ジョーカー・ゲーム
酒場のマスターから酒を止められて、仕方なくポテトフライを摘まむハーヴィーを、離れた席からじっと見つめる冒険者がいた。
彼はやがて自分の注文したエールを飲み干すと、テーブルに代金を置いて、席を立った。
酒場の外に出ると、入り口を見張れる路地から、さらに1人の冒険者が姿を現し、彼に合流した。
「どう?何か掴めた?」
「ハーヴィーはシロだな。元々仲間を殺せる度胸もなければ、それを黙っている根性もない奴だ。逸れた二人の行方も知っていそうに無い」
「そうか、やっぱしね。でもなにかヒントがないと捜しようがないよ」
「それについては少し気になる事を言っていたな。酔っ払いの戯言かもしれないが・・」
「なんでもいいよ、今は掴む為の藁さえ浮いていないんだから」
「記憶の中で、二人がハリネズミと穴熊と一緒に手を振っていたと・・」
「穴熊・・・それってもしかしてオークの丘の?」
「わからん、だが、調べてみる価値はあるかも知れん」
「わかった、皆に知らせてくる!」
足早に走り去る姉妹を見送りながら、彼は少し離れた路地に身を潜めた。
兄弟が揃うまで、ここでハーヴィーが不穏な行動を取らないか監視するのだ。奴が記憶を失ったように見せかけて、魔女の配下としてこの開拓村に潜入しているなら、証拠を見つけて、その後に排除する為に。

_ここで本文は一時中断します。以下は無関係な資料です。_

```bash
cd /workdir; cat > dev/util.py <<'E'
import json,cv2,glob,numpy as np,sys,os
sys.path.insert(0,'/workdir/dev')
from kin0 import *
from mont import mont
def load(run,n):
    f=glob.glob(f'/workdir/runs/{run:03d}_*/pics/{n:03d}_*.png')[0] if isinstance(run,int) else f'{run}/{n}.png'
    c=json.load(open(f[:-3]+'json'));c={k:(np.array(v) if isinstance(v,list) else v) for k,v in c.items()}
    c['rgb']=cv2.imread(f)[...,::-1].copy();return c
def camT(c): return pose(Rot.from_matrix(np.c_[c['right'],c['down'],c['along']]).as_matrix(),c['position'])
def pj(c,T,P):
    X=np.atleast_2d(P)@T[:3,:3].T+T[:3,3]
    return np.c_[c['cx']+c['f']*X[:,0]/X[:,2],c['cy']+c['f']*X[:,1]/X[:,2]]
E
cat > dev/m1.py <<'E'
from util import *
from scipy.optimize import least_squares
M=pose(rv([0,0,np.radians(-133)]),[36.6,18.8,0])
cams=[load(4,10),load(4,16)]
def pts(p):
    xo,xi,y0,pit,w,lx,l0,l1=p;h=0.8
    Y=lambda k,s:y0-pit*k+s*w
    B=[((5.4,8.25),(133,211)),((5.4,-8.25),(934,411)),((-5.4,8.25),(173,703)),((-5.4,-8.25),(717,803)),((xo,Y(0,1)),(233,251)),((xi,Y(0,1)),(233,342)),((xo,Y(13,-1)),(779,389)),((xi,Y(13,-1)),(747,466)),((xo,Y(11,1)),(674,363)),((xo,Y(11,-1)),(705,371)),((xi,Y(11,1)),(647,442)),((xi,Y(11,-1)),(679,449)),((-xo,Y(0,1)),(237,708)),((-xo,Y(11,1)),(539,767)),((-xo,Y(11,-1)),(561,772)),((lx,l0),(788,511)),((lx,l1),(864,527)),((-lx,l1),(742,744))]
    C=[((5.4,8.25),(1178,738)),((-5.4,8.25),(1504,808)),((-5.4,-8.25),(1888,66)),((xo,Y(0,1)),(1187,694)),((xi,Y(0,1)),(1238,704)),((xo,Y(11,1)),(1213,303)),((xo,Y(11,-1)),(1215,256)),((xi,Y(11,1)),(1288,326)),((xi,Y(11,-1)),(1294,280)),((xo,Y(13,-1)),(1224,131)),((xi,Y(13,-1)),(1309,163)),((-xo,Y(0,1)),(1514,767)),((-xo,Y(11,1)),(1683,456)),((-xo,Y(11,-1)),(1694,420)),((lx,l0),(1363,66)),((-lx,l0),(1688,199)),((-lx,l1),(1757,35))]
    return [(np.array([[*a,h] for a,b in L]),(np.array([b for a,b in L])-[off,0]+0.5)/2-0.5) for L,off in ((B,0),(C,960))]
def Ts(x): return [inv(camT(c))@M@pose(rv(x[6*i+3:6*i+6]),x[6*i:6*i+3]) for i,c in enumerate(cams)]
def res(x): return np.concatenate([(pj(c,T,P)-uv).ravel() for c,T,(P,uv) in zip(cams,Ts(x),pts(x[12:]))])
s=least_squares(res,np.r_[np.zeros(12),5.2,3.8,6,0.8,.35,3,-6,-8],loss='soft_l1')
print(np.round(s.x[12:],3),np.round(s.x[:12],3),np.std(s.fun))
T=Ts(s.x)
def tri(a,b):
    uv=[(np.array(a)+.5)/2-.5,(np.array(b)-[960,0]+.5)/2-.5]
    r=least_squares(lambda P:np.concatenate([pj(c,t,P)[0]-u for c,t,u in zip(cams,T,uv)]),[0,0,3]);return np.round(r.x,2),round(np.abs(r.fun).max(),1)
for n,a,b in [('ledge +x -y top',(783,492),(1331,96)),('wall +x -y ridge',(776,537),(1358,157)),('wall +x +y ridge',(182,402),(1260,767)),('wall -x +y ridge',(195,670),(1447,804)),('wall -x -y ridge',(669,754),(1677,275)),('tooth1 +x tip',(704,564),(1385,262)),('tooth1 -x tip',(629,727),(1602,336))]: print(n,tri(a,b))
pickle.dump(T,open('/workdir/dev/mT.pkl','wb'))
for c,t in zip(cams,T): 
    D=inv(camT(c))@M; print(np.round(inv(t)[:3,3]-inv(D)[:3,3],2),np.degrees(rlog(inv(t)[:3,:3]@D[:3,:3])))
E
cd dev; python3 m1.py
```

ビッグファミリーの六つ子は、揃っていれば個体の識別ができずに混乱させるが、一人でいると、今度は逆に印象が薄くなる。同じ顔が並んでいて始めて「ああ、六つ子の内の2人ね」と認識されるのだ。
1人でいると、よほど親しい者以外は、どこにでもいる冒険者Aと思われて注意を惹かない。こういう監視ミッションには、その特性が有利に働くのであった。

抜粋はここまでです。